Ferdinando Boero, docente di Biologia marina e Zoologia all’Università del Salento, ha pubblicato più di duecento articoli scientifici e nel 2006 ha ricevuto la Médaille Albert Premier per l’oceanografia. Ospite della manifestazione Cupagri - Salone dell’agroalimentare, per il convegno “Ecologia, Cibo e Ogm”, ha risposto ad alcune delle nostre domande.
Professore, si parla tanto di OGM ma si conoscono poco, può spiegarci cosa sono e cosa ne pensa?

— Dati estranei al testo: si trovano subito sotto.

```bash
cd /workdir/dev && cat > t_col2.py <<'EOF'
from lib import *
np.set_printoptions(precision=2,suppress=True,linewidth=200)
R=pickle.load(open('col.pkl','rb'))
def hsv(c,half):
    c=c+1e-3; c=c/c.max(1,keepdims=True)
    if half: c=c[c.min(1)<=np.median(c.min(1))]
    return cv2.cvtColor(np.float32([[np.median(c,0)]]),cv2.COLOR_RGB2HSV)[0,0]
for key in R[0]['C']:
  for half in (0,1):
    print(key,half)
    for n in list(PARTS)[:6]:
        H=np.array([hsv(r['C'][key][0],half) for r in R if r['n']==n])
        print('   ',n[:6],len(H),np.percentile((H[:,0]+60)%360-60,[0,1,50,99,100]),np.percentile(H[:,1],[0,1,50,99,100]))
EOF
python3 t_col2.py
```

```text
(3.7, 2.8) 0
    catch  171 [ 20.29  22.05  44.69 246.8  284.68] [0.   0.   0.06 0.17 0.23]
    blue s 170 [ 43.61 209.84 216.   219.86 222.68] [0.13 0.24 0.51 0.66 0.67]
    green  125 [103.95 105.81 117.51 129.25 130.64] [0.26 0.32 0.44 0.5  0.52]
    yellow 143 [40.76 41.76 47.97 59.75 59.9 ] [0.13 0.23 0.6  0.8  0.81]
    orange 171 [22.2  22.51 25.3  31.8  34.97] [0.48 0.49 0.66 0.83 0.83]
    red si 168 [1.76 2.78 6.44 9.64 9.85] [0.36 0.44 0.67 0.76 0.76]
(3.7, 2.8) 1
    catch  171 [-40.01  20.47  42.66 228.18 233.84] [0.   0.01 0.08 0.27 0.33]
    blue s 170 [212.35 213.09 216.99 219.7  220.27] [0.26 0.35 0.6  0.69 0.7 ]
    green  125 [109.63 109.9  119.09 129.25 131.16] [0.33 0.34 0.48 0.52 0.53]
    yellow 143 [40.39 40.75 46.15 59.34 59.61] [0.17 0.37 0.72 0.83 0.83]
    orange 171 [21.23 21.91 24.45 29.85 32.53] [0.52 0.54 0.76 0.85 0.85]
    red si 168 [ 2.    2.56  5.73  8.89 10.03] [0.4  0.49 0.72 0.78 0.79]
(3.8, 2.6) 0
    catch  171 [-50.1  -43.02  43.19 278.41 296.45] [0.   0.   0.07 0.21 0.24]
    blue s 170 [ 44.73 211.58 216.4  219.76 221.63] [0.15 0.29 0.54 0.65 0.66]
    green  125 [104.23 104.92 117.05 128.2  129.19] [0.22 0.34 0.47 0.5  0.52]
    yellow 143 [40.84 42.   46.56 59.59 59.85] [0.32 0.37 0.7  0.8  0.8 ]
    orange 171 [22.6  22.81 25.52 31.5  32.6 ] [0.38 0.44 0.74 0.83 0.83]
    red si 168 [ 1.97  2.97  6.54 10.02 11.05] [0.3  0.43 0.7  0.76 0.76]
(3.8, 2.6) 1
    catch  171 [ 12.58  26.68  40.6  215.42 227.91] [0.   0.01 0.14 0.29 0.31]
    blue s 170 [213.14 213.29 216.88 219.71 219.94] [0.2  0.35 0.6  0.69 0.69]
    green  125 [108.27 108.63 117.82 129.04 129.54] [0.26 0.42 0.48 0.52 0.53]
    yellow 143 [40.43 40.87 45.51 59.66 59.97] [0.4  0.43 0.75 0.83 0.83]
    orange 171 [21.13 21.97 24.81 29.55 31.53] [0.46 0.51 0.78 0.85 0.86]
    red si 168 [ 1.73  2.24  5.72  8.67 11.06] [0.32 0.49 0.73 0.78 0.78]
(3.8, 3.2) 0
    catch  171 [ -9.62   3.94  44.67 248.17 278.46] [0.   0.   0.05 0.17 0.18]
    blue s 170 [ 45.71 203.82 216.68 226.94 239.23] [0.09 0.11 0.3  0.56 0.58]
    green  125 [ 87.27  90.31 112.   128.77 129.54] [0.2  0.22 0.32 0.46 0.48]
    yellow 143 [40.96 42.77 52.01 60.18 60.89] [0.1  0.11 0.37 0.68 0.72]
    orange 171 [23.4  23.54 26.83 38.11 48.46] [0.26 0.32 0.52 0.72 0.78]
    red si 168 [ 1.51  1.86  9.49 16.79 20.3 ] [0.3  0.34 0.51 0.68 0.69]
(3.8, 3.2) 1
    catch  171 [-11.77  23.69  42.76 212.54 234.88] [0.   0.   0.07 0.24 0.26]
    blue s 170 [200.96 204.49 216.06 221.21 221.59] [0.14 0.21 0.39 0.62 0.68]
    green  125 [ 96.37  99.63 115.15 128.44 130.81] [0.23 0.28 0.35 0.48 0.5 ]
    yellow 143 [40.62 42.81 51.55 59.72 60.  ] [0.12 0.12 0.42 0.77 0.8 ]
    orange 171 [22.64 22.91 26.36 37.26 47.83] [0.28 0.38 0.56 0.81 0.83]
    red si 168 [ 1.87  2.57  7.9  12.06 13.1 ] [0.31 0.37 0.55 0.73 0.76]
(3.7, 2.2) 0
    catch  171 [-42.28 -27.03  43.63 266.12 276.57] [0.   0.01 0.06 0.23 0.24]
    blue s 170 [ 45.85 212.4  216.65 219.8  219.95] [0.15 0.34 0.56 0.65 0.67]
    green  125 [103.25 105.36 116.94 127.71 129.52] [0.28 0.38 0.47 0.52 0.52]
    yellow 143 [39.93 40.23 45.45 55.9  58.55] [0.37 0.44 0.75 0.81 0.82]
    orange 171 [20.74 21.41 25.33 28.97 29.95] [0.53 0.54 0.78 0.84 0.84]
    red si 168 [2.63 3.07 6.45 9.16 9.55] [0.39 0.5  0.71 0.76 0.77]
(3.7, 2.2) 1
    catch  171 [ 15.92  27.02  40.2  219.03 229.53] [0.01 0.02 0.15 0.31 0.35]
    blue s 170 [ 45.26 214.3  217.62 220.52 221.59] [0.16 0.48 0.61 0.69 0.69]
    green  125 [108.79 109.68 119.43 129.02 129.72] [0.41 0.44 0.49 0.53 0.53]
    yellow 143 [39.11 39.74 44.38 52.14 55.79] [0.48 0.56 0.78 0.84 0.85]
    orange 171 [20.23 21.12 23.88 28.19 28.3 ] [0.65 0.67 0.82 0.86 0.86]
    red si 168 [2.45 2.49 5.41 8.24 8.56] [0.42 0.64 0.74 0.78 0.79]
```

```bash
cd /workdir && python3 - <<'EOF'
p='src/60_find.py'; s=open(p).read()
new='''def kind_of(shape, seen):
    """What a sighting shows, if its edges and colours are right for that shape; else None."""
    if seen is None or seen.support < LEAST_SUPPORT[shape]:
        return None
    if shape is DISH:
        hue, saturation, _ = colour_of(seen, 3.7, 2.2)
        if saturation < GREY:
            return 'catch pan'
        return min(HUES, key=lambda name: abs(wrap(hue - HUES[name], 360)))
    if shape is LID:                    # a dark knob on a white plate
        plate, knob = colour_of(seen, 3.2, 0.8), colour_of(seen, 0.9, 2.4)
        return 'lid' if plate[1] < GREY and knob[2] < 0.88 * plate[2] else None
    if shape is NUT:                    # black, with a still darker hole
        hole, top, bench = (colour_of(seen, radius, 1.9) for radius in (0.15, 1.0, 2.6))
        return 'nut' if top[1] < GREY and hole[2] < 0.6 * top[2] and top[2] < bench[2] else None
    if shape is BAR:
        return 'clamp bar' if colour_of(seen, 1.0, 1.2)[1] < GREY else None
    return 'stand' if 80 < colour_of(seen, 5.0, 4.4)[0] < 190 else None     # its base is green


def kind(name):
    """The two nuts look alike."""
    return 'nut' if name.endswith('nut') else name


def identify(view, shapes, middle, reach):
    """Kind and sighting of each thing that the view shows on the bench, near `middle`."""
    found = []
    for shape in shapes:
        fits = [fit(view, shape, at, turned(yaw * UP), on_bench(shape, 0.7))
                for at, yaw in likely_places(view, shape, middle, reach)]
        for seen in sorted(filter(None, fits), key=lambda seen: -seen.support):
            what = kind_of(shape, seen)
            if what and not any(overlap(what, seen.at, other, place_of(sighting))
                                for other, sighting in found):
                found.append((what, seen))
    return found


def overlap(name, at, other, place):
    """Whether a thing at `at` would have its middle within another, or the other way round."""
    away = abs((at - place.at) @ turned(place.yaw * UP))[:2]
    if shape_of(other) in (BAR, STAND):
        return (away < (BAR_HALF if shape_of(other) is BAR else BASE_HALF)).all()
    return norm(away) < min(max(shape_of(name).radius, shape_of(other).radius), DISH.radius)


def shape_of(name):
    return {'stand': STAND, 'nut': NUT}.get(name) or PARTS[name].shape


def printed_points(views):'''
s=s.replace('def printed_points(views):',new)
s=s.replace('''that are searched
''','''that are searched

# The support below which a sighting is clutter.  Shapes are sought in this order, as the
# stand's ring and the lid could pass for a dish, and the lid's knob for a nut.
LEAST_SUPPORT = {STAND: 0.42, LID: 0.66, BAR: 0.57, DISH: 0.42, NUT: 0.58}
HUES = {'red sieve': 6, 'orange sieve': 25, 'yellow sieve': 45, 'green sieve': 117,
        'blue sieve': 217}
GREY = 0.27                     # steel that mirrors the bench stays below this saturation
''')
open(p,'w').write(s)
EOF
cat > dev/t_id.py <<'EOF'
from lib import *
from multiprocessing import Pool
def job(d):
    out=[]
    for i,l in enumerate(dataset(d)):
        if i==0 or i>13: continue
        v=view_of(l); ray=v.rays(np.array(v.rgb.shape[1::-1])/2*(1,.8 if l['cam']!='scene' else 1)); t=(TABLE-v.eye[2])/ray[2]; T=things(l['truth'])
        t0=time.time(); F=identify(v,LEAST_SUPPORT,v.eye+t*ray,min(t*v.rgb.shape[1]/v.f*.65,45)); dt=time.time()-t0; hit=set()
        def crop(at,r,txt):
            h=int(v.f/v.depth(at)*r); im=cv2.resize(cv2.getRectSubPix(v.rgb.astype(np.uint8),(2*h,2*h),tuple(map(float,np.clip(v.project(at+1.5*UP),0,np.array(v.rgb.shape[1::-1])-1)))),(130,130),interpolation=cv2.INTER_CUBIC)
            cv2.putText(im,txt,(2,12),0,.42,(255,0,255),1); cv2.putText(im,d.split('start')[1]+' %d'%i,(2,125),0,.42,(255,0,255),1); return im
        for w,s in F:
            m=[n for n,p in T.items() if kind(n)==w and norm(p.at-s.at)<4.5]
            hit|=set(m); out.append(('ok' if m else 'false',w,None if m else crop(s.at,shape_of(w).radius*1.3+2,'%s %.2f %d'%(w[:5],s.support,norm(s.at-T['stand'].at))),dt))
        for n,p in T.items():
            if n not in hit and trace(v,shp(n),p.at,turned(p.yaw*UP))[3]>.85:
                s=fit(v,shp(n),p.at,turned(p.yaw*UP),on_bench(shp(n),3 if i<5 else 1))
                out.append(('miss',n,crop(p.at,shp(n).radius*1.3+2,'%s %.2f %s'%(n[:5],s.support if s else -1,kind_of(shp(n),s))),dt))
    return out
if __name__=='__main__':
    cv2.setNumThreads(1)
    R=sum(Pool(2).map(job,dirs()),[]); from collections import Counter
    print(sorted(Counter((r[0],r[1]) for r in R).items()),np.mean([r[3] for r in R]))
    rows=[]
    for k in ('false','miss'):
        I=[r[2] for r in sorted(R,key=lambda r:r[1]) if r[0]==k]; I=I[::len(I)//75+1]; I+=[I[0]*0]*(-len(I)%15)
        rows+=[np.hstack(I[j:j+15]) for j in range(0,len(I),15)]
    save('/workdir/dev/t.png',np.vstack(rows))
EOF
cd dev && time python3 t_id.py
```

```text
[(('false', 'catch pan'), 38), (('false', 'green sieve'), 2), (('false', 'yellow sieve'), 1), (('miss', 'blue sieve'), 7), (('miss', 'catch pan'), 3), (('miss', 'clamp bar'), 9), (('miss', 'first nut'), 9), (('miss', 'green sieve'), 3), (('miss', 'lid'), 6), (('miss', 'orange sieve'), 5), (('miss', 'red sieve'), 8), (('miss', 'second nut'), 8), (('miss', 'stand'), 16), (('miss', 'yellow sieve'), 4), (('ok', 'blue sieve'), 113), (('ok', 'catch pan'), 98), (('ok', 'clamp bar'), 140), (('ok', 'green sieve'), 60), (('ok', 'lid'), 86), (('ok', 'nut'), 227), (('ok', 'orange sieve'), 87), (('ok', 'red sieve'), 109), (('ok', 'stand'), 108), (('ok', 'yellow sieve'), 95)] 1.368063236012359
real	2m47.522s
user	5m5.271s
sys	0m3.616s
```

Quali sono pro e contro degli OGM ?
Ipotizziamo che esista una popolazione che mangia solamente riso con tutte le implicazioni dal punto di vista nutritivo. Grazie alle modificazioni genetiche potremmo produrre una qualità di riso più nutriente e salvare milioni di persone dalla fame o dalle malattie. In realtà, penso che le aziende che producono OGM non sono benefattrici ma agiscono per il profitto. Infatti, nella maggior parte dei casi, i semi di queste piante geneticamente modificate generano organismi sterili; così facendo, il contadino non potrà più utilizzare i semi delle piante che ha coltivato e sarà costretto a comprare i semi dall’azienda produttrice di OGM, diventandone schiavo. Ed esponendosi agli aumenti dei prezzi decisi in maniera unilaterale da tali aziende. E poi, chi soffre la fame è povero, e quali guadagni si ottengono sfamando i poveri? Tutta queste generosità da parte delle multinazionali è per lo meno sospetta.
Gli OGM rischiano di far scomparire prodotti tipici?
Si. Infatti, se ho una pianta o un allevamento, potrei eliminare tutto ciò che non è conveniente dal punto di vista economico ed indirizzare tutti i miei sforzi in un’altra direzione, col risultato di produrre in modo uniforme, piatto. L’esatto contrario della varietà dei prodotti tipici, fortemente legati al territorio e alle tradizioni. Tuttavia, noi non sappiamo che inconvenienti potrebbero provocare queste scelte nel medio e lungo termine. La soluzione ad un problema, oggi, potrebbe crearne degli altri domani. In natura esiste la biodiversità, dove specie diverse giocano lo stesso ruolo. Se una specie fallisce ce n’è un’altra pronta a prendere il suo posto. E le specie falliscono quasi sempre. Infatti quelle che ci sono oggi non sono uguali a quelle che esistevano cento milioni di anni fa, il che vuol dire che c’è stata un’evoluzione e le specie che non si sono adattate a determinate condizioni si sono estinte. Se noi blocchiamo questo fenomeno naturale e incentiviamo solo quelle specie che dal nostro unto di vista risolvono i nostri problemi, senza curarci di questo aspetto, è come se giocassimo alla roulette e puntassimo tutto il nostro capitale su uno stesso numero. Se vinciamo, va benissimo, altrimenti perdiamo tutto. Ciò è molto rischioso ed è bene invece mantenere la diversità delle specie. L’Italia ed il Salento sono molto ricche e grazie alle condizioni ambientali e territoriali, ed esprimono prodotti unici e non esattamente riproducibili altrove. La nostra forza è di avere dei prodotti tipici producibili solo nei nostri luoghi.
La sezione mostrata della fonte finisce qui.